The sequence of steps referred to collectively as "Host Filtering and Quality Control" are as follows for samples uploaded to projects created prior to April 19, 2023:
- Initial host filtration using STAR
- Trim sequencing adapters using Trimmomatic
- Quality filter using PriceSeq
- Identify duplicate reads using czid-dedup (note: prior to pipeline version 6.0, CZ ID used CD-HIT-DUP for duplicate identification)
- Filter out low complexity sequences using LZW
- Filter out remaining host sequences using Bowtie2
- Subsampling to 1 million fragments (reads/read-pairs) if > 1M remain after step (6)
- Filter out human sequences, regardless of host (using STAR, Bowtie2, and GSNAP)
If samples are uploaded to projects created on or after April 19, 2023, the "Host Filtering and Quality Control" steps will implement tools designed to run faster on cloud instances and incorporate best practices from the peer-reviewed literature. Click here for details.
How were my samples processed through the pipeline?

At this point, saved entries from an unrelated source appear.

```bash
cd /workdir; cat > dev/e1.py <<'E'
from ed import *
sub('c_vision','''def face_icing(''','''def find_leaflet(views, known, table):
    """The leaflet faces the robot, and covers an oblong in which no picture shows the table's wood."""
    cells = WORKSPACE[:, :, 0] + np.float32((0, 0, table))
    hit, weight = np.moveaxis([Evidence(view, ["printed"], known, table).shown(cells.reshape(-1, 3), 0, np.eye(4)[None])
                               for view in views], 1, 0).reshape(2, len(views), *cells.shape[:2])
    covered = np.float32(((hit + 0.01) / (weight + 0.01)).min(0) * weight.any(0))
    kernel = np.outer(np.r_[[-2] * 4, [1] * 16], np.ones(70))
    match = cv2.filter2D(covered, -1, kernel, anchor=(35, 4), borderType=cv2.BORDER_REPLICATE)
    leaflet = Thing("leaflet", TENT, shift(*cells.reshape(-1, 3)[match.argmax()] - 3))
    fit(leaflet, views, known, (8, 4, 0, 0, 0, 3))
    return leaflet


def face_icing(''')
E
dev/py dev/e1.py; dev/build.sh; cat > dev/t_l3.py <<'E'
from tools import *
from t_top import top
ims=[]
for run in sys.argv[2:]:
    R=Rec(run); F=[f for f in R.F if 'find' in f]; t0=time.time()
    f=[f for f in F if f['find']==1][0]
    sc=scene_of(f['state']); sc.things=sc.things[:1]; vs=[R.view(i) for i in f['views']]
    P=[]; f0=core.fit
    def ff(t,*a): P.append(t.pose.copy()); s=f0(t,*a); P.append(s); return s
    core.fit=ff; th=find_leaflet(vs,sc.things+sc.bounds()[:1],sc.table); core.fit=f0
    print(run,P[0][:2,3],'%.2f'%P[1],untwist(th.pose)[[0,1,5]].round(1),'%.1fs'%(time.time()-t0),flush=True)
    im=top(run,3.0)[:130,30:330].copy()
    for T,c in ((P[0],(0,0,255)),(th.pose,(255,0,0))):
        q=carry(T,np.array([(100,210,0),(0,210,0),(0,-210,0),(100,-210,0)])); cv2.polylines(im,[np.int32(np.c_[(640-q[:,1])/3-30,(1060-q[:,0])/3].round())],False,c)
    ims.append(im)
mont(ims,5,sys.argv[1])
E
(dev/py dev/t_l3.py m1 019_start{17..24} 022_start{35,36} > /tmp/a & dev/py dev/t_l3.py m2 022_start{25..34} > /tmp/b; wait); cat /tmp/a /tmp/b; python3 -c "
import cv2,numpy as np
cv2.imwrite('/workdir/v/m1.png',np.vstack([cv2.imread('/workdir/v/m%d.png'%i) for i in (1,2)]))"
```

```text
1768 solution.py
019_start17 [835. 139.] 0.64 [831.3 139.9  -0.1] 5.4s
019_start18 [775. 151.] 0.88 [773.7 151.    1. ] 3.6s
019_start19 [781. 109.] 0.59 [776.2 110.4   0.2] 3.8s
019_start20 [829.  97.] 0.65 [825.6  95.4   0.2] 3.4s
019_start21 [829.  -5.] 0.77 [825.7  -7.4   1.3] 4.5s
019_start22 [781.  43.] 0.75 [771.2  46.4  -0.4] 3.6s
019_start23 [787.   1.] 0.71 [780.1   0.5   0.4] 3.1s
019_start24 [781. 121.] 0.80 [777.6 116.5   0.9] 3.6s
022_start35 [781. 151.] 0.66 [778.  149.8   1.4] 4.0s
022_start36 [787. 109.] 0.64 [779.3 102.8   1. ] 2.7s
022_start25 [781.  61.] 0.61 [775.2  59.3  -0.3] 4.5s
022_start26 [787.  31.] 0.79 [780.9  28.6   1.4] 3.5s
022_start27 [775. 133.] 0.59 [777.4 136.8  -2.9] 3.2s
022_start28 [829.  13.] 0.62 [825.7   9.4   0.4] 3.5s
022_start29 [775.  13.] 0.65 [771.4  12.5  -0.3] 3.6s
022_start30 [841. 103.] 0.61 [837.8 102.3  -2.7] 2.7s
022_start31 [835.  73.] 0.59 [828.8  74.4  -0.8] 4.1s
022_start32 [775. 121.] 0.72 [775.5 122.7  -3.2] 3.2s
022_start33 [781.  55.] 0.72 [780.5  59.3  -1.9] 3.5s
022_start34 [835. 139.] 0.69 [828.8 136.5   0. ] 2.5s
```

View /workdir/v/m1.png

The Reads Lost graph shows at what stage of the pipeline reads are filtered out. The “reads remaining” portion of the graph indicates the number of reads that passed host filtering and QC steps and went into the analysis and pathogen identification portion of the pipeline. The value for “reads remaining” will depend on numerous variables including (but not limited to):
- Type of sample material - For example, samples from cerebrospinal fluid (CSF) will contain more host reads than a fecal sample. Therefore, CSF samples will result in fewer reads remaining after host filtering compared to fecal samples. CSF samples often have > 99% of reads removed during the host filtering steps, as one expects the microbial fraction to be minimal compared to the human fraction. Stool samples, on the other hand, may have a much lower percentage of reads removed during host filtering steps, since the bulk of the genetic material is expected to be microbial rather than host-derived. Remember that, regardless of the selected host, human reads are filtered out.

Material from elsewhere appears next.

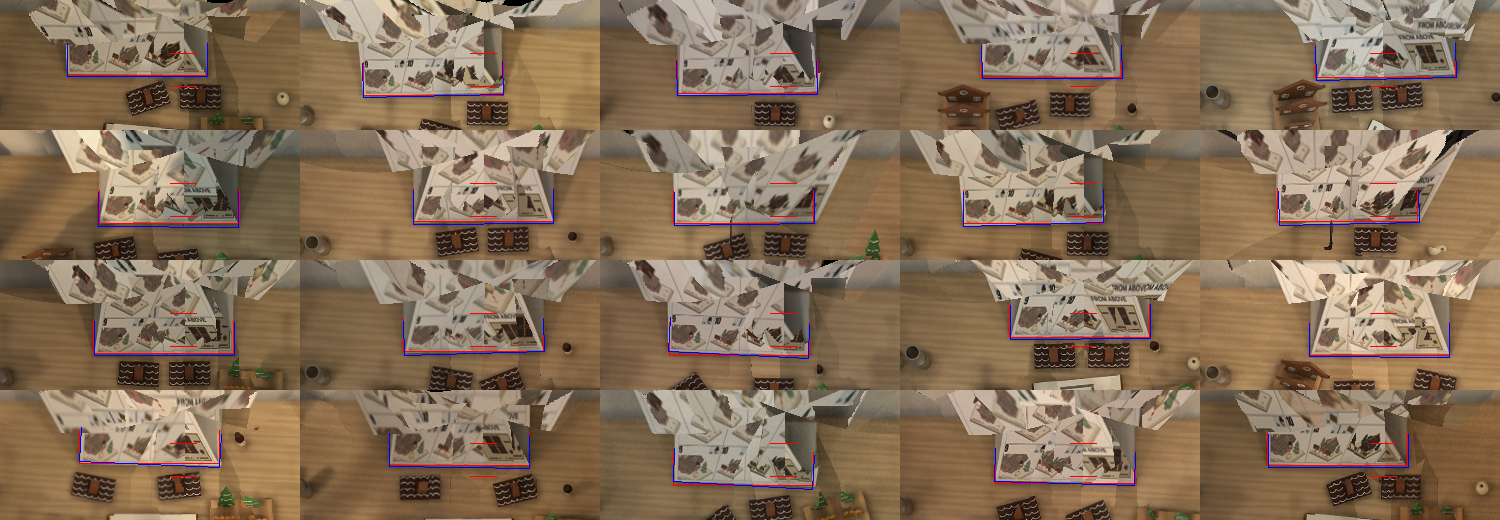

- Whether or not host reads were filtered - If the host did not have a sequenced genome and “ERCC only” was selected for the host genome when uploading the sample to CZ ID, then no reads would be lost during host filtration. No host filtering will result in a greater number of reads remaining.
- Read quality - If many of the reads were filtered out due to low-quality, there would be a smaller number of reads remaining.
- Sample storage conditions - If the sample was not stored properly, the nucleic acid may have degraded resulting in many short sequences that may be filtered out during adapter trimming. This would decrease the number of reads passing QC filtering.
- Duplication level - If many reads are flagged as duplicates during the "identify duplicates" step, the DCR will be large. High duplication levels may indicate that there was a large amount of PCR amplification during the library preparation stages, resulting in many duplicate sequences. Note that CZ ID is not intended for use with amplicon libraries (e.g., 16S sequencing).
- Read complexity - If many reads are filtered out during QC filtering, this would indicate that the sequencing reads were had relatively low complexity (e.g., contain high proportion of homopolymer nucleotides or simple sequence repeats).